WARD JUST: Nothing beneficial happened here, just a lot of blood was spilled on both sides,
really to no beneficial end.
["AMERICA'S DEFENSE MONITOR" program introduction.]
Admiral GENE LaROCQUE: Welcome once again to "AMERICA'S DEFENSE MONITOR."
Nearly 20 years ago, the war in Vietnam ended, and there are many people alive today who are
simply unfamiliar with that war in any fashion. There are many today who fought in that war who
would like very much to forget what happened there. Unfortunately, there were a great many
wounds caused in that war that linger on today in a traumatized America.
Before we become involved anywhere else in the world with our military force, whether it's in
Bosnia or somewhere else in the world, we ought to recall the trauma, the wounds of the Vietnam
War. Our program is about that subject today.
NARRATOR: All wars leave death, destruction and wounds behind. But the Vietnam War left an
especially bitter emotional legacy: The dead, the maimed and the bereaved. Psychological
problems. Deep internal divisions. Missing in action. High economic costs. Distrust of
government.
THE DEAD AND THE BEREAVED
NARRATOR: America still mourns the 58,183 servicemen and women whose names are
inscribed on the Vietnam Veterans Memorial, "The Wall." They gave their lives in the country's
longest and most unpopular war.
MARK BJISHKIAN: There's a tremendous amount of mixed emotions. I'm happy that I'm home.
I'm happy that I'm sort of kind of alright.

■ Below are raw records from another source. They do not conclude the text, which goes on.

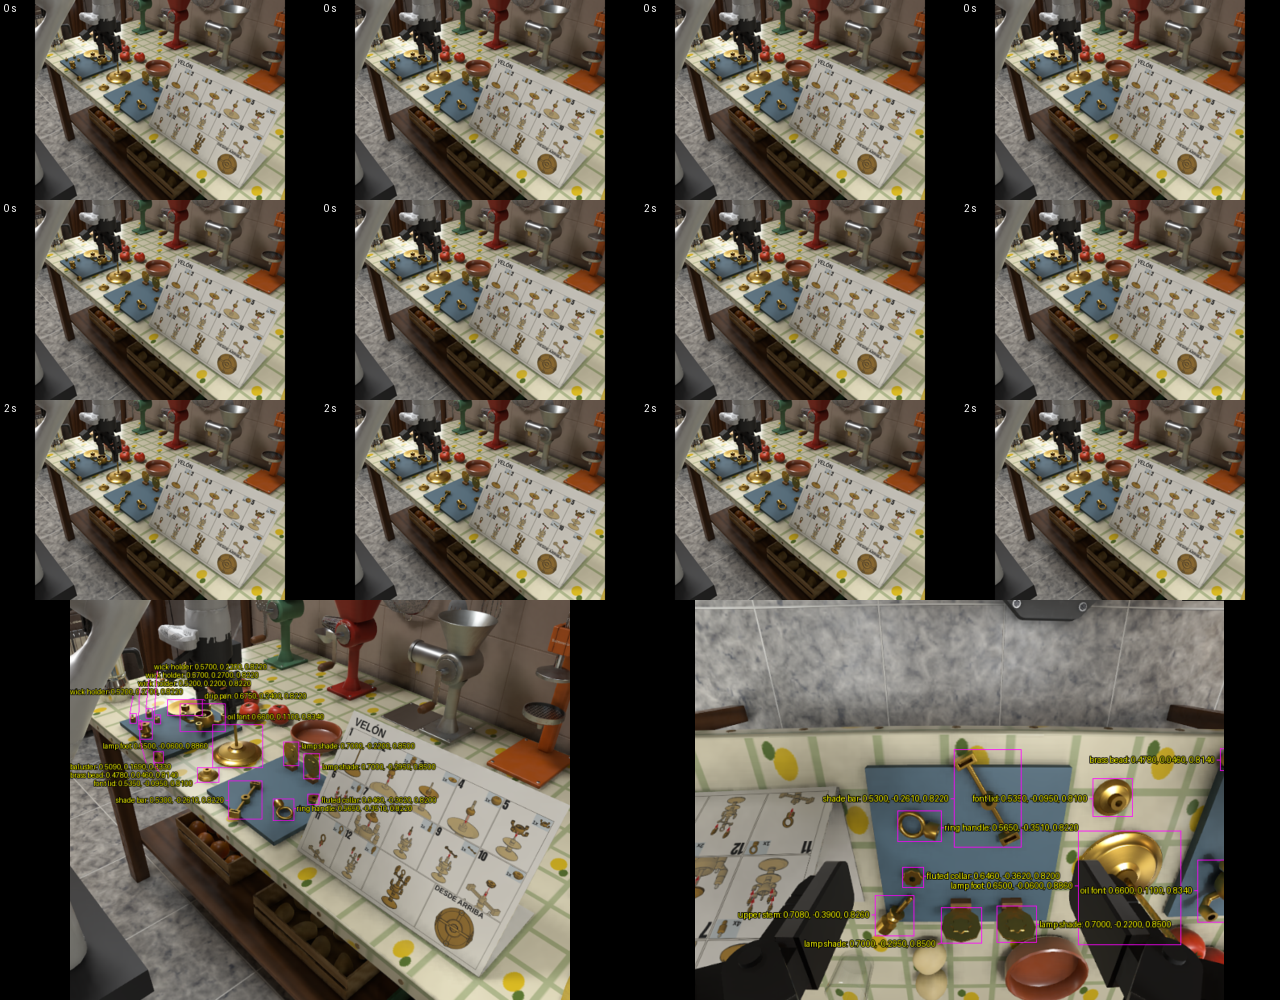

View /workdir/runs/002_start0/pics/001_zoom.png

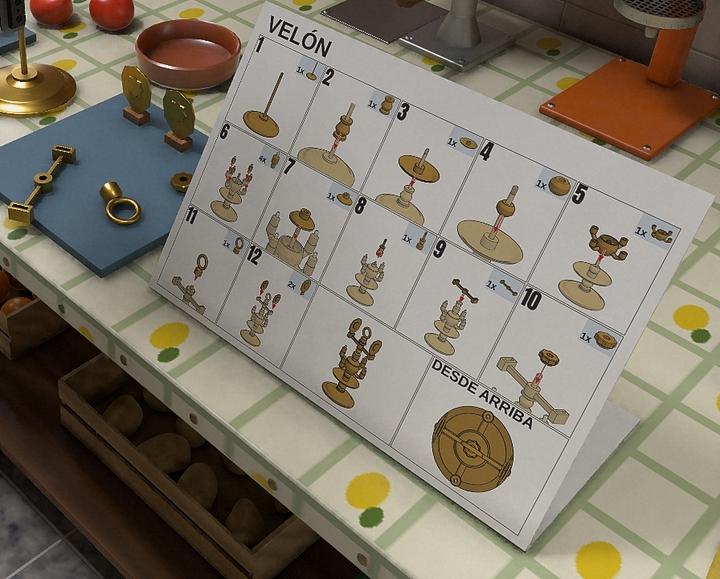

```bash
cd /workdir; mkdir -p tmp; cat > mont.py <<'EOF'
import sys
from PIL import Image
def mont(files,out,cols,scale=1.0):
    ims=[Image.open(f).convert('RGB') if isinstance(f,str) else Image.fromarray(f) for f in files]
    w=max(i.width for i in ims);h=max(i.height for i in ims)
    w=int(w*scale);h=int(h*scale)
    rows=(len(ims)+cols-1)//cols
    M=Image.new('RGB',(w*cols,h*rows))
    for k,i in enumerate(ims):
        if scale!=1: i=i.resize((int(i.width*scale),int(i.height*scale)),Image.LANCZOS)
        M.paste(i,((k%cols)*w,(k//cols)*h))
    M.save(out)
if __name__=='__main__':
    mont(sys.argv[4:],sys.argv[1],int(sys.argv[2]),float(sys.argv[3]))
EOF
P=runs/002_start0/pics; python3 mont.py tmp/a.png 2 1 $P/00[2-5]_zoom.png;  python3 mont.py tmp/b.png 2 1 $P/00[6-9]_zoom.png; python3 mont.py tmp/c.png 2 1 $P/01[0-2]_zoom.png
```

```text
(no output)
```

And I'm sad that the young men that I served with,
which I was ten years older than when we served together, didn't even get a chance to enjoy their
country.
NARRATOR: We interviewed Vietnam Veterans at the Wall on the occasion of its tenth
anniversary. The names of all the American war dead were being read aloud.
Mr. McCONNELL: Well, this is my first time here and this is the best therapy in the world.
INTERVIEWER: Why is that?
Mr. McCONNELL: To visualize this, and walk by it and touch it, and think about everybody that
died over there. It's one thing that's here and it's here forever. It's not going to go away.
NARRATOR: Visitors to the Wall have left over 30,000 objects behind in remembrance of loved
ones. The National Park Service and the Smithsonian have teamed-up to sponsor a seven-month
exhibit of some of these objects.
Duery Felton of the Park Service is a Vietnam veteran who helped organize the exhibit.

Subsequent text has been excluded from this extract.